Demirkubuz’un Kıskanmak filminin Antalya’da kayda değer bir ödül alamaması, daha sonra 40 kopyayla gösterime girip 40 bin..

Zahit  Atam

Demirkubuz’un Kıskanmak filminin Antalya’da kayda değer bir ödül alamaması, daha sonra 40 kopyayla gösterime girip 40 bin bilet bile satamaması, basında her biri birbirinden kötü ahkâm kesen yazıların çıkması nedeniyle bir hayli hayal kırıklığına uğramış durumda. Bu hayal kırıklığının nedenleri arasında Yeni Türk Sinemasının içinde bulunduğu çok önemli paradokslarda var. Benim kısaca Kendi Yurdunda Sürgün Olmak dediğim paradoksun temel çelişkisi, ne kadar önemli film yapılırsa yapılsın, gerçekten belirli bir sanat düzeyini koruyan tüm eserlerin, vıcık vıcık duygulara oynamadıktan sonra, her biri birbirinden bayat mesajlarla yüklü olmadıktan sonra, hatta belirli bir acılık ve kötümserliği içerdikten sonra gişede 150 bin barajını aşması gerçekten istisnai bir durum haline gelmesidir.

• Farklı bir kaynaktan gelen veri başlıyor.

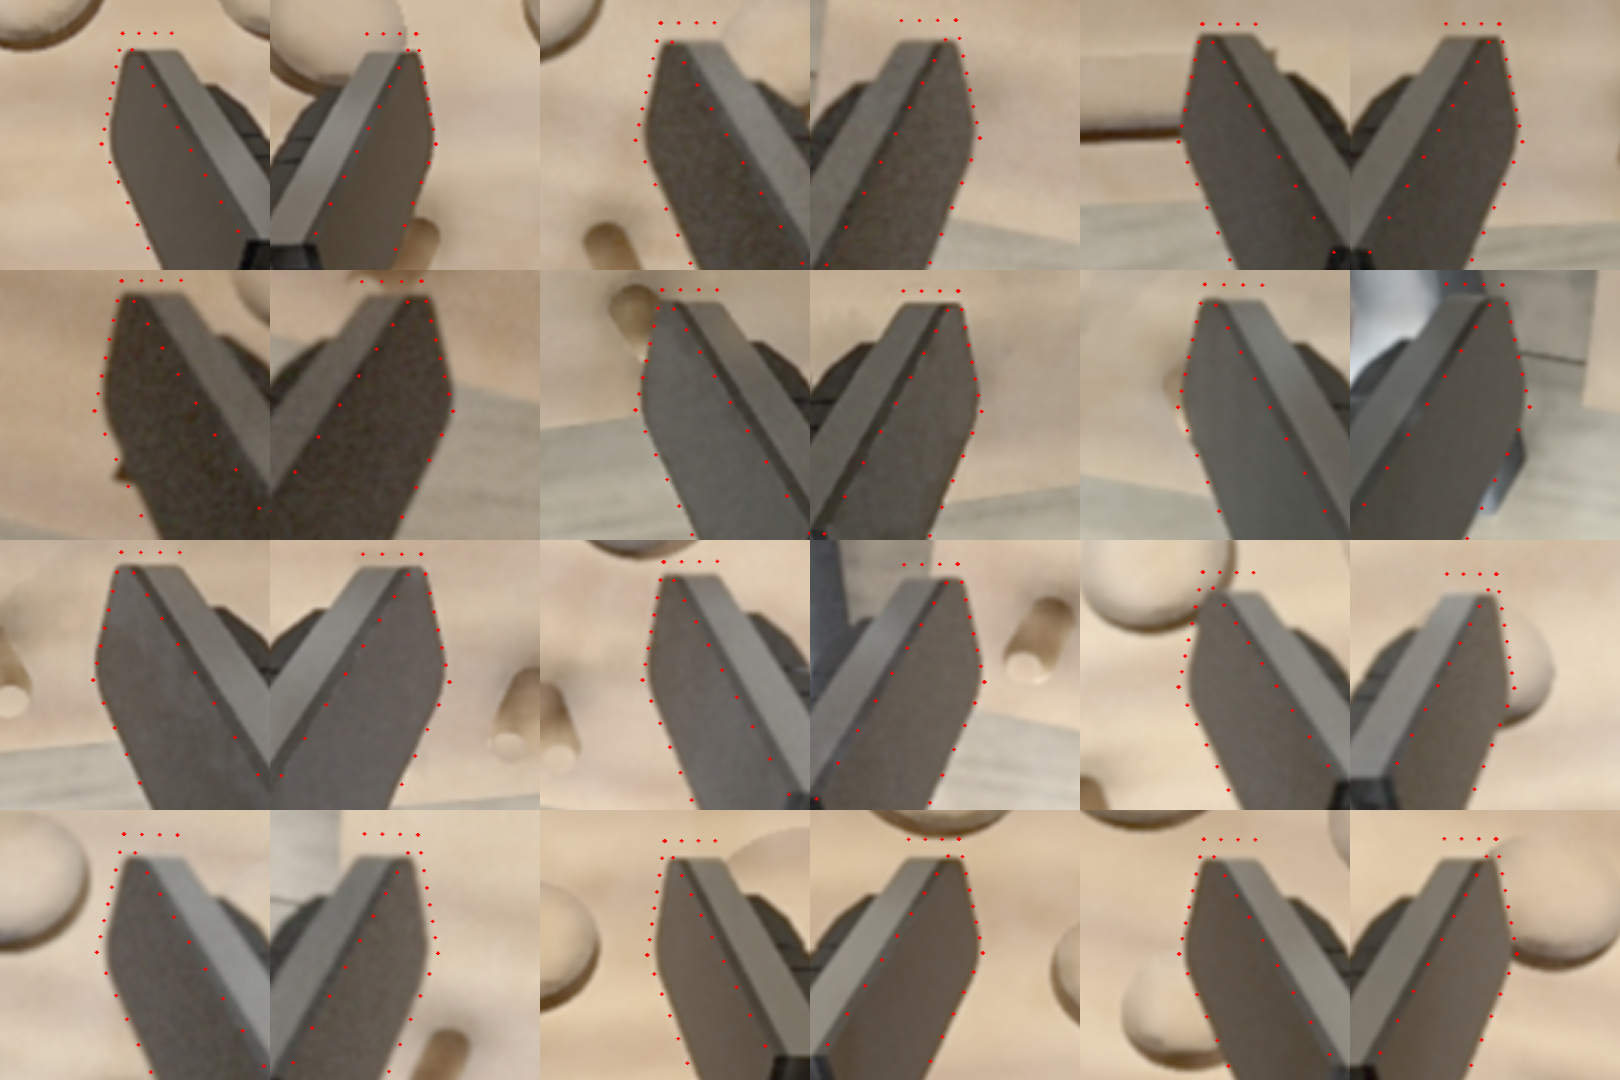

Türkiye’de sineme eleştirisi ya da daha genel bir durum olarak adlandırırsak, filmlerin tüm izleyiciler nezdinde alımlanması, tartışılması, hayatlar ve insanın kendi iç dünyasıyla ilişki kurması  bağlamında değerlendirirsek, açıkça söylemek gerekir: Sinema sanatımız hem eleştirinin hem de seyircilerin düşündüklerinden çok daha ileridedir. Sanatımızın bu öncülüğü kendisine yapısal olarak belirli bir yalıtılmışlık, hatta terkedilmişlik duygusu getirmektedir.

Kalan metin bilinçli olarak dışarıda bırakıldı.